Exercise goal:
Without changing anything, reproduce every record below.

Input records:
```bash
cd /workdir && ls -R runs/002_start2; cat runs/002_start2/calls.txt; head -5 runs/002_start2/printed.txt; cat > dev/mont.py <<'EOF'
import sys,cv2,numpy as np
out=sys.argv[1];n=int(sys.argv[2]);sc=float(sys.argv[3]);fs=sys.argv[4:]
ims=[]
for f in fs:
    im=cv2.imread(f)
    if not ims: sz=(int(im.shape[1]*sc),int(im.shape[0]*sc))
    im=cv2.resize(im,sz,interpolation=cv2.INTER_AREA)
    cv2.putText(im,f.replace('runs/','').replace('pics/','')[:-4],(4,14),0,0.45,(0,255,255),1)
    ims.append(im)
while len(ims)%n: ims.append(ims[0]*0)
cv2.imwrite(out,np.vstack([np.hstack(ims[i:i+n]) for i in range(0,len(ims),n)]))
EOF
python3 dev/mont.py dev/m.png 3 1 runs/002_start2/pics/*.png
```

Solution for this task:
```bash
cd /workdir && ls -R runs/002_start2; cat runs/002_start2/calls.txt; head -5 runs/002_start2/printed.txt; cat > dev/mont.py <<'EOF'
import sys,cv2,numpy as np
out=sys.argv[1];n=int(sys.argv[2]);sc=float(sys.argv[3]);fs=sys.argv[4:]
ims=[]
for f in fs:
    im=cv2.imread(f)
    if not ims: sz=(int(im.shape[1]*sc),int(im.shape[0]*sc))
    im=cv2.resize(im,sz,interpolation=cv2.INTER_AREA)
    cv2.putText(im,f.replace('runs/','').replace('pics/','')[:-4],(4,14),0,0.45,(0,255,255),1)
    ims.append(im)
while len(ims)%n: ims.append(ims[0]*0)
cv2.imwrite(out,np.vstack([np.hstack(ims[i:i+n]) for i in range(0,len(ims),n)]))
EOF
python3 dev/mont.py dev/m.png 3 1 runs/002_start2/pics/*.png
```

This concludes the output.